The letter, initiated by the top members of the House Foreign Affairs Committee — chairman Eliot Engel, D-N.Y., and ranking member Mike McCaul, R-Texas — warns of “disastrous consequences” if a U.N. embargo is allowed to expire in October and urges the administration to work with allies to extend its provisions. Pompeo has said the United States is considering responding to the expiration by unilaterally restoring a broad array of international sanctions suspended under the terms of the 2015 Iran nuclear deal.

The letter has so far garnered 384 signatures in the 435-member House, a congressional official told the Jewish Telegraphic Agency. It is set to be sent on Monday.

“We are concerned that the ban’s expiration will lead to more states buying and selling weapons to and from Iran,” says the letter obtained Friday by JTA. “This could have disastrous consequences for U.S. National security and our regional allies.”

“We urge you to work with allies and like-minded partners, including through a new U.N. Security Council resolution, to extend these provisions in order to prevent Iran from buying and selling weapons,” said the letter, which is backed strongly by the American Israel Public Affairs Committee.

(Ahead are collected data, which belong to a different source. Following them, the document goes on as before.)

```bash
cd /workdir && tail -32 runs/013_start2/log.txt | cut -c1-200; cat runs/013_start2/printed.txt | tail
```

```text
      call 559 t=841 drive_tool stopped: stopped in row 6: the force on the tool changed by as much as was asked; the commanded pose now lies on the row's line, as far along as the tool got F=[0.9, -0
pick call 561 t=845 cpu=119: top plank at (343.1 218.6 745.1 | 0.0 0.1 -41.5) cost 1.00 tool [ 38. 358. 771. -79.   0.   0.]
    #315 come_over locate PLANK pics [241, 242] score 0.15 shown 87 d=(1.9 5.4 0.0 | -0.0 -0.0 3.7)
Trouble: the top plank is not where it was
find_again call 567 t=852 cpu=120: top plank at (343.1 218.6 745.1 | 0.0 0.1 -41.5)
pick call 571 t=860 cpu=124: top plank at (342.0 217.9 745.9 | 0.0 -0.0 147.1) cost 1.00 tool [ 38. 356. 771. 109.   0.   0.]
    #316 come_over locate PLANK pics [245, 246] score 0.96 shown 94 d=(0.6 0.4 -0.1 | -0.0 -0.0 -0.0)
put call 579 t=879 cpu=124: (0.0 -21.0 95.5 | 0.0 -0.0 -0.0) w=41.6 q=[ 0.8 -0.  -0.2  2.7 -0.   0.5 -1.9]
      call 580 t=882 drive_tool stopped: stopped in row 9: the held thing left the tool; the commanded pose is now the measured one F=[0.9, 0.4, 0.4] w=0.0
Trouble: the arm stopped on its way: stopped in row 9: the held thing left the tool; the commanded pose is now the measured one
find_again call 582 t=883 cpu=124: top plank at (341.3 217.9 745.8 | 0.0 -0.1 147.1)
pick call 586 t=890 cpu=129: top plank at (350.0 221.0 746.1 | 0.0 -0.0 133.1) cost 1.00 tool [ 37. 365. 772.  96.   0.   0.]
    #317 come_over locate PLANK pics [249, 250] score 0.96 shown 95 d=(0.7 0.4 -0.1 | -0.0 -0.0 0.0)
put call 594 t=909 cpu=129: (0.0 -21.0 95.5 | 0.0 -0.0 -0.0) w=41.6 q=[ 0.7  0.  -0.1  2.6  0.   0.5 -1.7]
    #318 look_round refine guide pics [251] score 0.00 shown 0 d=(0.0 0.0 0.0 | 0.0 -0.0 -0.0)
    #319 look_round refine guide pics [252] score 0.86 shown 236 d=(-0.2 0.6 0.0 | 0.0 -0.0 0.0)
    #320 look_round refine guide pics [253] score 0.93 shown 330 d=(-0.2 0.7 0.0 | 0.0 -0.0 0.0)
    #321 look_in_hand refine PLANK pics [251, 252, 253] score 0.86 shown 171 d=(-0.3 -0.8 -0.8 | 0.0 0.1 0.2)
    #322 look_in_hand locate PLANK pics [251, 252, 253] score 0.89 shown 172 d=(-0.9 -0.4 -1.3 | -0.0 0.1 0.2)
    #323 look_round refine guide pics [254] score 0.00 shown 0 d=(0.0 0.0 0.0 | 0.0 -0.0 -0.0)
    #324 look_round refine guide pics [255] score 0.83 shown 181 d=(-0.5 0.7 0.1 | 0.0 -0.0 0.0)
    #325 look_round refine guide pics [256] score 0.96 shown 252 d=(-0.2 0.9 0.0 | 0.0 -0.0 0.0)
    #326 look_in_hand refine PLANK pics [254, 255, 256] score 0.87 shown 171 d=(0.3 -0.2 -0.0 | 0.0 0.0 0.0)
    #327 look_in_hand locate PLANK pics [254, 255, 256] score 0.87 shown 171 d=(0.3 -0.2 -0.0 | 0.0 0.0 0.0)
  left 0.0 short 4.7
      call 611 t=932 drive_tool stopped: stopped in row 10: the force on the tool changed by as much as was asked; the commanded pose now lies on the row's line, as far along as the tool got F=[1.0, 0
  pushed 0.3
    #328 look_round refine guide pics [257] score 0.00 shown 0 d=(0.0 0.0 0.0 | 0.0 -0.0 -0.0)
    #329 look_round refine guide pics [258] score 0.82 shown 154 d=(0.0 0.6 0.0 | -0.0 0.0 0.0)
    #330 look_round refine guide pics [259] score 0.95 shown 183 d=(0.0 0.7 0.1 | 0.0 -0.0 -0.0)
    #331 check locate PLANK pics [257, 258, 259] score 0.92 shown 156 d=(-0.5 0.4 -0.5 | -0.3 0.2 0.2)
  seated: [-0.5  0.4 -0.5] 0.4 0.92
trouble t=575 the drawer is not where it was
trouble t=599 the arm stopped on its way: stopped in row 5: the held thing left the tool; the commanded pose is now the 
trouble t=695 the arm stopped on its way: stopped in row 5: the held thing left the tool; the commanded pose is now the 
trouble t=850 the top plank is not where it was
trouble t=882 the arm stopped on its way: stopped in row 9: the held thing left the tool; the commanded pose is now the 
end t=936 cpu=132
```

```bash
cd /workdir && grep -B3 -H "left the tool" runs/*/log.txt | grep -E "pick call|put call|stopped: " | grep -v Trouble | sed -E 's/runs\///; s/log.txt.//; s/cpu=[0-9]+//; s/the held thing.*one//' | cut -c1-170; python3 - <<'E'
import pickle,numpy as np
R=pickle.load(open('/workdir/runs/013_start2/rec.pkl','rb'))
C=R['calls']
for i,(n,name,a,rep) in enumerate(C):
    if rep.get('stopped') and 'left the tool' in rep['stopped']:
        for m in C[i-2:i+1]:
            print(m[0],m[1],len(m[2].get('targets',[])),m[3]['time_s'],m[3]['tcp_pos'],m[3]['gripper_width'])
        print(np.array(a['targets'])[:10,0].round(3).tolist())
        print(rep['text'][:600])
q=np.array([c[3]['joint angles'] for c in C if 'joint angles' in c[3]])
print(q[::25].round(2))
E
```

Pompeo has said the United States may unilaterally trigger the “snapback” option in the 2015 Iran nuclear deal, which would restore a broad array of international sanctions because Iran is not complying with the deal. The snapback provisions apply to all parties to the deal once they are triggered by a single party. Pompeo is also open to working with allies to extend the embargo through other means.

Critics of triggering a snapback say that the Trump administration, which itself stopped complying with the deal in 2018, is not in a position to exploit its triggers to sanction Iran. Iran began retreating from its obligations under the deal only after the Trump administration pulled out.

The official told JTA that building trust among allies would put the United States in a better position to negotiate a new nuclear deal with Iran. The 2015 deal traded sanctions relief for a rollback in Iran’s nuclear program. President Donald Trump and other critics said it was weak because it had conditions that lapsed after a number of years and because it did not address Iran’s missile program.